Discussions regarding the importance and impact of pedagogical practice on student engagement, sense of inclusion and performance are often concentrated on the P-16 learning experience. Rich bodies of scholarship on culturally relevant pedagogy, culturally inclusive pedagogy, transformative education, and inclusive classrooms help instructors who facilitate learning in primary, secondary and undergraduate classrooms to transform their practice (hooks, 1994; Ladson-Billings, 1995, 2006; Django & Alim, 2017). Much of this research has significant relevance to the graduate classroom. However, scholarship that explores graduate education more often than not focuses on the challenges graduate students face navigating the larger institution. Historic vestiges of cultural imperialism are critiqued as tools of oppression and obstacles of inclusion. Topics such as graduate student isolation and the critical role of mentoring has been explored as important strategies to help graduate students navigate the tough and unwelcoming terrains of graduate school (Cheatham & Phelps, 1995; Bonilla, Pickron, & Tatum, 1994; Brunsma, Embrick, & Shin, 2016; Lopez, n.d.; Gay, 2007).

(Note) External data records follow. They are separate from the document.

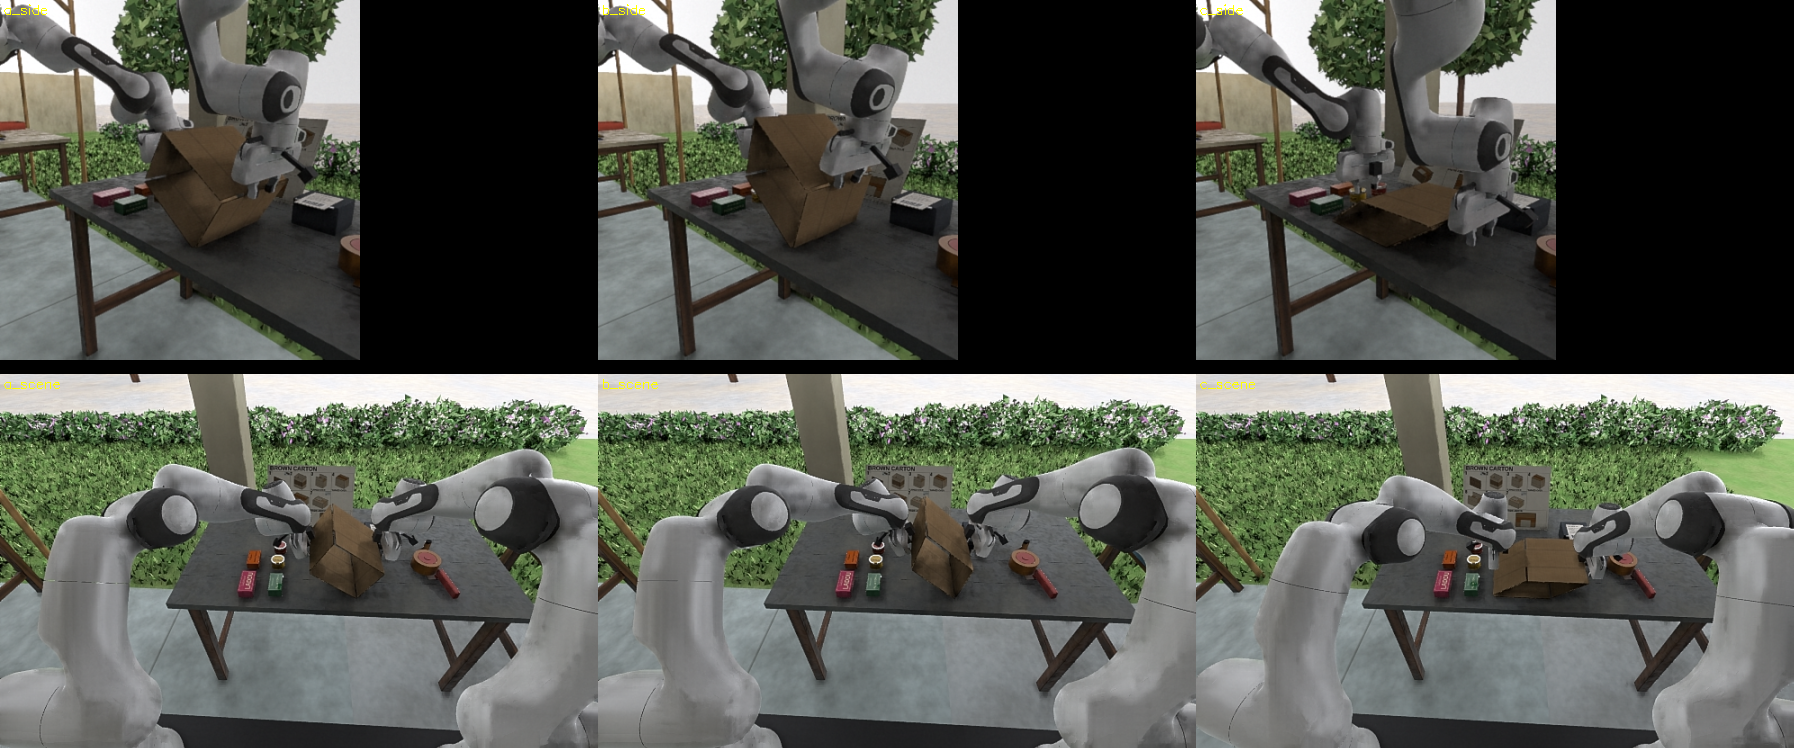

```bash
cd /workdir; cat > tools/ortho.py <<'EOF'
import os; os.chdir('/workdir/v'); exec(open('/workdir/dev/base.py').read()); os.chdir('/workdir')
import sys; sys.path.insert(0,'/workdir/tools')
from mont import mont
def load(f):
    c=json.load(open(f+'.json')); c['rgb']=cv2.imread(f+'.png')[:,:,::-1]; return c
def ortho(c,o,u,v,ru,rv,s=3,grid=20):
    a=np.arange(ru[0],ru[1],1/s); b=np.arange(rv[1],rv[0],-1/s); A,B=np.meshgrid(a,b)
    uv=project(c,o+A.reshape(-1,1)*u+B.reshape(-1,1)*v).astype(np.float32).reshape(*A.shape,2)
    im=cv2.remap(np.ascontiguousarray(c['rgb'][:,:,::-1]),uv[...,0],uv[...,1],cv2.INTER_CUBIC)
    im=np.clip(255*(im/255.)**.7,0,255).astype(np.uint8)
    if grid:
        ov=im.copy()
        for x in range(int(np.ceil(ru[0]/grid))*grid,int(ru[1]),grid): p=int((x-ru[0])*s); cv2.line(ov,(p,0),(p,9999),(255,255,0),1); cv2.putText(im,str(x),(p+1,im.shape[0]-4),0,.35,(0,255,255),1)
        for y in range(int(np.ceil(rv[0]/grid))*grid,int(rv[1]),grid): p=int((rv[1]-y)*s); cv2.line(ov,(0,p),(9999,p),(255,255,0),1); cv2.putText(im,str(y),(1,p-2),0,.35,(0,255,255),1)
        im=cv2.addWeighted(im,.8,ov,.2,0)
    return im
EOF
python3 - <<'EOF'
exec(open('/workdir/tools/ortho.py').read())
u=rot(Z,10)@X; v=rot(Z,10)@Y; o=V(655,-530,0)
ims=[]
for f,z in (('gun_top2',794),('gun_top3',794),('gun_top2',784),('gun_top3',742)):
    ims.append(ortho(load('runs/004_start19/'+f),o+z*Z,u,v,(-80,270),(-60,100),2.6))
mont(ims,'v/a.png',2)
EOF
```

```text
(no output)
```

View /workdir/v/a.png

As Tuitt (2018) asserted, ethnically diverse communities in higher education (including undergrads, faculty, administrative and support staff, and graduate students) are all navigating plantation politics in higher education. There are indeed policies, practices, and traditions with long and historic roots that continue to disenfranchise certain populations on a college campus (Museus, 2011, 2014; Harper, Patton, & Wooden, 2009; Tuitt, 2009; Jehangir, 2010; Rendón, Jalomo & Nora, 2004). While important work has been done to name the problems of exclusion in undergraduate classrooms, in co-curricular student life, in residence halls and fraternity houses, the graduate classroom has not endured enough critique. The graduate classroom must be held accountable for its role in contributing to culturally exclusive experiences.

Danowitz and Tuitt (2011) noted that a thorough examination of issues of diversity and pedagogy and their relationship to faculty has been absent in the recent efforts to purposefully restructure graduate programs. Graduate classrooms, more than any other class environment on a college campus continue to be mired in long standing cultures that were born of patriarchal, white supremacist, classist and exclusive practices (Wilder, 2013; Tuitt, 2003). The ways in which the graduate experience and degree progression process continues to romanticize the traditionally white, male and upper-class historic academic process is problematic. These academic cultures, which we still emulate, are incredibly exclusive. To say it plainly, higher education institutions in the United States were not established to educate the many cultures that are now pursuing a college education. So why do we sustain these old cultures of the academy?